「参議院選挙終わる」②〜二大政党制のやるせなさ

 現在、憲法改正についてアンケートを取ると「改正すべきだ」と「改正すべきではない」はほぼ拮抗しています。「どちらとも言えない」も含めた割合が3:3:4であったり4:4:2であったり、一方が多少増えたり減ったりすることはあっても“拮抗”という状況はあまり変わりありません。そうした現実を前に「三分の二を許さない」とか叫んでもそれは有権者の3〜4割の危機感をあおるだけで、全体に響くものではありません。
 それに比べると「アベノミクスの継続か否か」は全員に関わる問題で「あの暗かった民主党政治の時代に戻っていいんですか?」は十分な脅迫となります。「コンクリートから人へ」は素晴らしいスローガンでしたが、結局双方に冷たかっただけという印象があるからです。

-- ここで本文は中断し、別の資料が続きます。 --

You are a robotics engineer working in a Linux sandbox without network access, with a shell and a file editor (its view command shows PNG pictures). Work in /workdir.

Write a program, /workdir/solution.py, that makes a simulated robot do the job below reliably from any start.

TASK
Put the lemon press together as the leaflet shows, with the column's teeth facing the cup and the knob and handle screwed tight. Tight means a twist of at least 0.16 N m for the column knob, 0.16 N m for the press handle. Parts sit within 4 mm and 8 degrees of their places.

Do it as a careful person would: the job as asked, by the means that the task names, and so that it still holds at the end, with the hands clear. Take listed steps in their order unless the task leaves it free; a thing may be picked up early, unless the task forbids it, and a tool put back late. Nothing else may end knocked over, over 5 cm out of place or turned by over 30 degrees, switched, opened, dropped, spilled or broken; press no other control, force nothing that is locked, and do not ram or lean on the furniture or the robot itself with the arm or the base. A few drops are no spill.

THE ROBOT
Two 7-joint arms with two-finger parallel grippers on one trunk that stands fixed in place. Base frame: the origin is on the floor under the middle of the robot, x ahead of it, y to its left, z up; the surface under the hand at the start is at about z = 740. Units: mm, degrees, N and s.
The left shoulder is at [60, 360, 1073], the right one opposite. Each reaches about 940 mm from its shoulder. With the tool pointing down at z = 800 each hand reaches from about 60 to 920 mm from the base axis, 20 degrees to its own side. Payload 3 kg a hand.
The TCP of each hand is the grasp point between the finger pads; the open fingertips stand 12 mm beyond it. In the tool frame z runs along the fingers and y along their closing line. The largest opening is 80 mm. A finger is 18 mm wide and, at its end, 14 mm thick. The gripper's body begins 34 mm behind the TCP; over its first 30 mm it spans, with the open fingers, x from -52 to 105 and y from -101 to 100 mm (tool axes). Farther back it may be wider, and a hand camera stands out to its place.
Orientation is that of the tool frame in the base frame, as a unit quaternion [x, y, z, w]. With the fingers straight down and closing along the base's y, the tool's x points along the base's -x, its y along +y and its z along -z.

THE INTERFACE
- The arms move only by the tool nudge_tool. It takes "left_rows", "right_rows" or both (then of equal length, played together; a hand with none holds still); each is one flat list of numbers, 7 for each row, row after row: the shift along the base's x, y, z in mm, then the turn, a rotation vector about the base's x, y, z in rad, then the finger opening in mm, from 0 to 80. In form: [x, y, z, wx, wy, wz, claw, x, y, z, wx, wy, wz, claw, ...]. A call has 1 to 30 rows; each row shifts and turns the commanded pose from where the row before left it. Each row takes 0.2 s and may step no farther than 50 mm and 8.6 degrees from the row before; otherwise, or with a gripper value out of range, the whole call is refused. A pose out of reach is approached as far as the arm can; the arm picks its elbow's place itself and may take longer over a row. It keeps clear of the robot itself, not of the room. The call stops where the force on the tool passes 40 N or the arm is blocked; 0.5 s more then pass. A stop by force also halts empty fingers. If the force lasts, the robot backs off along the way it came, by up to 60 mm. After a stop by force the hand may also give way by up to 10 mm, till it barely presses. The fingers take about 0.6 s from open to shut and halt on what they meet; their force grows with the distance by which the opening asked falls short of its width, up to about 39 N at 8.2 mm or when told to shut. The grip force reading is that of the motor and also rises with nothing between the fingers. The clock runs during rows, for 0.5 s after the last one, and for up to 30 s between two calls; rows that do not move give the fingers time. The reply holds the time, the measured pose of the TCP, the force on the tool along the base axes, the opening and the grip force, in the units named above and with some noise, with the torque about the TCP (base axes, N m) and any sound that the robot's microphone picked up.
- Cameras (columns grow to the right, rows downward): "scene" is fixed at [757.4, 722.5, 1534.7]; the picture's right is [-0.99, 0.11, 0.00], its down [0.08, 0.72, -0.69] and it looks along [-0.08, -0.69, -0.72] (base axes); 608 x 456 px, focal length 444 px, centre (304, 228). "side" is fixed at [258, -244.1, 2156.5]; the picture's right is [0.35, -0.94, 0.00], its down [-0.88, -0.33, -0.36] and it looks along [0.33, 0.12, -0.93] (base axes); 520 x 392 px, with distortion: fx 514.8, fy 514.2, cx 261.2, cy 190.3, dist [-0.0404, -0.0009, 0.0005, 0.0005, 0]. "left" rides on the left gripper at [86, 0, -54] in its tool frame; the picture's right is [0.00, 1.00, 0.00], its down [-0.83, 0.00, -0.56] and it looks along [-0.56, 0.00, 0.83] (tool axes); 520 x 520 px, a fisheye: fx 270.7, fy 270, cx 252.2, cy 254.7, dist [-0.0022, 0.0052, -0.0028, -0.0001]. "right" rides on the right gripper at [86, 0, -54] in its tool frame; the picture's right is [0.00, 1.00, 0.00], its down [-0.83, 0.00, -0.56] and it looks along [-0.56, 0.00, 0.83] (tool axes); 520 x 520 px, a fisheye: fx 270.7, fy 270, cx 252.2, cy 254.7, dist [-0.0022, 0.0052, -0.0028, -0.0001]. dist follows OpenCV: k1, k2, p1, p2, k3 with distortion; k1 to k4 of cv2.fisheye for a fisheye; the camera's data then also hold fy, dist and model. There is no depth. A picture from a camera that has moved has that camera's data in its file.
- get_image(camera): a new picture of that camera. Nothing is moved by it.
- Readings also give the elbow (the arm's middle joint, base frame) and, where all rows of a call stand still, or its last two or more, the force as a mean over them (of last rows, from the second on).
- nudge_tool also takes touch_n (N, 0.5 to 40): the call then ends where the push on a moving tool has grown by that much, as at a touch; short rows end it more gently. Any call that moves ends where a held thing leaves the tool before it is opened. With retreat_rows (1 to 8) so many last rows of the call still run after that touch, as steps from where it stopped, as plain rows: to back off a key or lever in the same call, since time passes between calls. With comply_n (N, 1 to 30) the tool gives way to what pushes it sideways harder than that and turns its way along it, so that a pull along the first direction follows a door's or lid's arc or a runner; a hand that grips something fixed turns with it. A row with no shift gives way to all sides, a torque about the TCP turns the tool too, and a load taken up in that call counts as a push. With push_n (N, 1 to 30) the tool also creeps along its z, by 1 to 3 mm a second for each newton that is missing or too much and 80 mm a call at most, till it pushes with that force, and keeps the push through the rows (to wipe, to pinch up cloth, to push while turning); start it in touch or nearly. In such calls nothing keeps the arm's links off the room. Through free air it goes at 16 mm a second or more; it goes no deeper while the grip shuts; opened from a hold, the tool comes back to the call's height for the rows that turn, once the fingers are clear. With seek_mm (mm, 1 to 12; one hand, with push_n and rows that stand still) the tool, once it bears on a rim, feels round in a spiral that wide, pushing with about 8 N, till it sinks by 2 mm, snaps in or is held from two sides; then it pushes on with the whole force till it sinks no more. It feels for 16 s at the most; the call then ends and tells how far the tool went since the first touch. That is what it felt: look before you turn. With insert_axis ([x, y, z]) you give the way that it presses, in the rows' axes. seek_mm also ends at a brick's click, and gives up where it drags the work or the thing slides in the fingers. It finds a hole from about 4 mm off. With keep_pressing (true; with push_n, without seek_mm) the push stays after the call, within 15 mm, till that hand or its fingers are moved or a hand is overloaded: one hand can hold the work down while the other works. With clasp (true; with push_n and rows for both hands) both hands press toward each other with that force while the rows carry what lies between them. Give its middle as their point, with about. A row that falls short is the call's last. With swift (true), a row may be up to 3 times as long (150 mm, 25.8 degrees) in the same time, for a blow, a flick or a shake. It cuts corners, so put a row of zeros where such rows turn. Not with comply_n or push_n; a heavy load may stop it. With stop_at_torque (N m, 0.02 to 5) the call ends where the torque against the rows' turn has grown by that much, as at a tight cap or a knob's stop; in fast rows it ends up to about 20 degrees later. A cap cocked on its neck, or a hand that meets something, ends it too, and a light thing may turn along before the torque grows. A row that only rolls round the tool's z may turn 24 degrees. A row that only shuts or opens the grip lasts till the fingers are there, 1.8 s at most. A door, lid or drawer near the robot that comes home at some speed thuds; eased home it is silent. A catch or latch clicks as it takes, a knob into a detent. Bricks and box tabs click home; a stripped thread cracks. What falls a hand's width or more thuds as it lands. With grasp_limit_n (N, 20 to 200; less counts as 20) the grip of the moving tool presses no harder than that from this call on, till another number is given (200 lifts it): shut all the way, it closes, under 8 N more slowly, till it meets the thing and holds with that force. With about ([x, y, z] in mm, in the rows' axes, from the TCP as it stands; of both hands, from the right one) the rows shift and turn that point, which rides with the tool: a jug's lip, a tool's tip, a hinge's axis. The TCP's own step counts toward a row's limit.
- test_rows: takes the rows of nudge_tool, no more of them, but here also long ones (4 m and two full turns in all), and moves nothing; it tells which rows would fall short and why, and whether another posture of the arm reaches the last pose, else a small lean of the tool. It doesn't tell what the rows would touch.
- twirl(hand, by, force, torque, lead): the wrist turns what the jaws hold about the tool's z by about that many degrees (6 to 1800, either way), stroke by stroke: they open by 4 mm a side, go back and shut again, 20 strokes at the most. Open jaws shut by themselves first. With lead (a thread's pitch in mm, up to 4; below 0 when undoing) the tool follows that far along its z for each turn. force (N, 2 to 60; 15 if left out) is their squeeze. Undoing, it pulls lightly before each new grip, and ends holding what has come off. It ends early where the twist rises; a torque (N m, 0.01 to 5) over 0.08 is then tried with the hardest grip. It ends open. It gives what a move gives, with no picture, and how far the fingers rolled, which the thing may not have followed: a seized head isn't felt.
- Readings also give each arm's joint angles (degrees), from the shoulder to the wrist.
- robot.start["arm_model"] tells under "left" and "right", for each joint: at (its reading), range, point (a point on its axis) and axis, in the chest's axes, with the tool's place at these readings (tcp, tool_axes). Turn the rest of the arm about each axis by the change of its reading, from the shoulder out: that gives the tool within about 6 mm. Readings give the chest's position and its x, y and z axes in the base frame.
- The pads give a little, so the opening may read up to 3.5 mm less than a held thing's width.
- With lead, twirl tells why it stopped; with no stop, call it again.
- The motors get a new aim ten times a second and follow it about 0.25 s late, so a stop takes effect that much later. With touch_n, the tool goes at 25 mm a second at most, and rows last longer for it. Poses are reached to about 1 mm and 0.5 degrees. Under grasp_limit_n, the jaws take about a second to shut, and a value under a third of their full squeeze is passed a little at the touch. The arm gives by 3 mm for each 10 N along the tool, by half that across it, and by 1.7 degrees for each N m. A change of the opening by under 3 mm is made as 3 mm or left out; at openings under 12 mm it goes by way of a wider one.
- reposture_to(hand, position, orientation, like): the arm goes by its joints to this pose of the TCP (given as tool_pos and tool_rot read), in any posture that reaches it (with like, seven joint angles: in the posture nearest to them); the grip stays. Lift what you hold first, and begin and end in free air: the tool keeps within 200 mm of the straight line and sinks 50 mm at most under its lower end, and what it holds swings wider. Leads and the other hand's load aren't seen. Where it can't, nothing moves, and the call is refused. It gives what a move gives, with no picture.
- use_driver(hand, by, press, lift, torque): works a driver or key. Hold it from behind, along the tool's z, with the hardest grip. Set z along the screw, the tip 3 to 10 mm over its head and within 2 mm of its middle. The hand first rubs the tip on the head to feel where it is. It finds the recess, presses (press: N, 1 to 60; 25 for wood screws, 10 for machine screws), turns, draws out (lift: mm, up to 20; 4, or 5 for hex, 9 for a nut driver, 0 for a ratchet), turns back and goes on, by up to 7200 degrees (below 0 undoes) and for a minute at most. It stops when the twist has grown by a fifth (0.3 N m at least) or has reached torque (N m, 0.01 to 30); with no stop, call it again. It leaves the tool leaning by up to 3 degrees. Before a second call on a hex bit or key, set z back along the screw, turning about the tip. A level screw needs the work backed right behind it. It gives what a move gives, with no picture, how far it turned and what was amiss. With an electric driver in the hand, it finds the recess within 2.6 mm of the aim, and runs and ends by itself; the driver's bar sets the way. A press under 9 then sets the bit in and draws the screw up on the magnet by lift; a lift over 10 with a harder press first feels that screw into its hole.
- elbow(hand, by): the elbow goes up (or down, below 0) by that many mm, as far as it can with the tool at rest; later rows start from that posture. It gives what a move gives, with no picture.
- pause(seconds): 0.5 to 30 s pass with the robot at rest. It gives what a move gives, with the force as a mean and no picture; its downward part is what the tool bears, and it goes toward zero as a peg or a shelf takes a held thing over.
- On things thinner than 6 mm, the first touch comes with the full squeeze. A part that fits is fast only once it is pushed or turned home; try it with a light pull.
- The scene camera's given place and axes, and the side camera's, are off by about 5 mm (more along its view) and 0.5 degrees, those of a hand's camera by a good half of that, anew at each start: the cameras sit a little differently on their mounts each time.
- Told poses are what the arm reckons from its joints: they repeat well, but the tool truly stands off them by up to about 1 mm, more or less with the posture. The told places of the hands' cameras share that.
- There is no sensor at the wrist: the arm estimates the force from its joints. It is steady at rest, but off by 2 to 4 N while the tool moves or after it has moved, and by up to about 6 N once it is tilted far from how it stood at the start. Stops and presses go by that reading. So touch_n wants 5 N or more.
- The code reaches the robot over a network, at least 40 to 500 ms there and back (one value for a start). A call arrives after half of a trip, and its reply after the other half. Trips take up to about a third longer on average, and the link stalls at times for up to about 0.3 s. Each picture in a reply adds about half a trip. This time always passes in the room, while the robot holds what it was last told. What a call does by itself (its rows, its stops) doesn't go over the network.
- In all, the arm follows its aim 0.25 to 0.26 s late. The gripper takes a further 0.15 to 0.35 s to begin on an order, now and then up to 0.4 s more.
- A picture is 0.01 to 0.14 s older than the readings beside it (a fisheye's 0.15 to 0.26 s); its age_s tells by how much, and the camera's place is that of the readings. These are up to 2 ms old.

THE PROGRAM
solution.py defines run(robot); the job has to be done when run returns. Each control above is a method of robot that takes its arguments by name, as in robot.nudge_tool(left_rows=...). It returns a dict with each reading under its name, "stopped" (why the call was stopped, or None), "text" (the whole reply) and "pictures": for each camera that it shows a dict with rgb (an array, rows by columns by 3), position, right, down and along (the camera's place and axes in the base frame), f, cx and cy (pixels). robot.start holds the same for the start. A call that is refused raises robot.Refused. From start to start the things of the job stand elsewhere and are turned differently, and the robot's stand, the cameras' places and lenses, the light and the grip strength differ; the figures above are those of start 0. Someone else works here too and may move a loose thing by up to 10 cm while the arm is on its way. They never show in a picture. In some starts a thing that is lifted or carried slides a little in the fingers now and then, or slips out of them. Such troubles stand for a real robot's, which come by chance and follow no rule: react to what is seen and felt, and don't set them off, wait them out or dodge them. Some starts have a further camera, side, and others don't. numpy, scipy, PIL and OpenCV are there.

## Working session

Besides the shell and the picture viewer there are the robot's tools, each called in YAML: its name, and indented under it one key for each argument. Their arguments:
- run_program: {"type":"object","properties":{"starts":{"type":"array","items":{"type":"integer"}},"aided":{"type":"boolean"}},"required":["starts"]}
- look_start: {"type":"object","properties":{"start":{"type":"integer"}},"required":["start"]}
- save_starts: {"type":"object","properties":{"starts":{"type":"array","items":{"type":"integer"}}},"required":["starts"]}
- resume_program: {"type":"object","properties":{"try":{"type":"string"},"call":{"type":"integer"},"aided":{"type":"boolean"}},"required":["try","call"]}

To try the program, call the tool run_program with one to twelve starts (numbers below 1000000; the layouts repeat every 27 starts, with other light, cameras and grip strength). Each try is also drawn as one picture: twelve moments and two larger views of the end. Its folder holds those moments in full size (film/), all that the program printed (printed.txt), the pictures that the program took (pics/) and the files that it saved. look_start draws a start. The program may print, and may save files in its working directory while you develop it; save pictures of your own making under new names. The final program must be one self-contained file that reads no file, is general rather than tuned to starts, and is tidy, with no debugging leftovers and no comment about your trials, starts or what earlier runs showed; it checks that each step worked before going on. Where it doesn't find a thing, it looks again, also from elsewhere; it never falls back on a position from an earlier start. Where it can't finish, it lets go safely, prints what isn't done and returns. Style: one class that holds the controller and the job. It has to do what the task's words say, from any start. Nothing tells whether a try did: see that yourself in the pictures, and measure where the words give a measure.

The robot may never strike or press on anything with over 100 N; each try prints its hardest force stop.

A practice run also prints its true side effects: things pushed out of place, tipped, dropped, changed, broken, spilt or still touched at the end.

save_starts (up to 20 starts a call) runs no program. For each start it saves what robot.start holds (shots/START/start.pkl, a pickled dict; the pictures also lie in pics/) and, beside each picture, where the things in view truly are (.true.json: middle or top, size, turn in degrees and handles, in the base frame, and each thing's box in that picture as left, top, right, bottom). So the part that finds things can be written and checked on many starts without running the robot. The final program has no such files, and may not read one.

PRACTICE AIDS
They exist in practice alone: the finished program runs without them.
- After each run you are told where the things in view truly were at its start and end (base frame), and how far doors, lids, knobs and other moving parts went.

 その民主党政権の初代総理大臣は現在、ロシアに招待されれば「クリミア併合は地域住民の民意」と言い、中国に招待されれば「尖閣列島の領有権は係争中だ」と発言し、最近では「そろそろ沖縄独立の機運も高まってきている」と捉えられかねない発言(正確には「沖縄は独立しかないと思ってしまう可能性は否定できない」)までしたりしています。確かに沖縄県が独立国となれば日中の間に尖閣問題はなくなってしまうのですが……。

 二人目の総理も年中怒鳴ってばかりの人で、周囲は恐れて忖度を重ね方向を誤ることもしばしばでした。東日本大震災自体は不幸であっても不運であったわけではありません(運の問題ではない)。しかし時の総理がK氏であったことは不幸であり不運だったといえます。

 多くの国民は旧政権のことを忘れていませんから、民主党民主党の系列の人々が表舞台にいる限り、自公が選挙に負けることはないような気がします。今回の参議院選について海外メディアが分析した、「日本国民は民主党政権の失政を忘れていない。その意味で選択肢のほとんどない選挙だった」はまったくその通りなのです。

 思えば20年前、それまでの中選挙区制が改められて衆議院小選挙区比例代表並立制が始まったとき、マスコミは、
 いよいよ日本も英米のような二大政党制の時代がやってくる。その時々の選挙結果によって離合集散、場当たり的で無責任な政権がつくられるより、政権与党と影の内閣を持つ責任ある野党が互いに琢磨し合う素晴らしい政治の時代が来る
みたいな論調で一色でした。けれど私は理解できませんでした。さまざまな組み合わせでいかようにも政権の色合いを変えられる時代を閉じて、選択肢が二つしかない二大政党制にする意味が分からなかったのです。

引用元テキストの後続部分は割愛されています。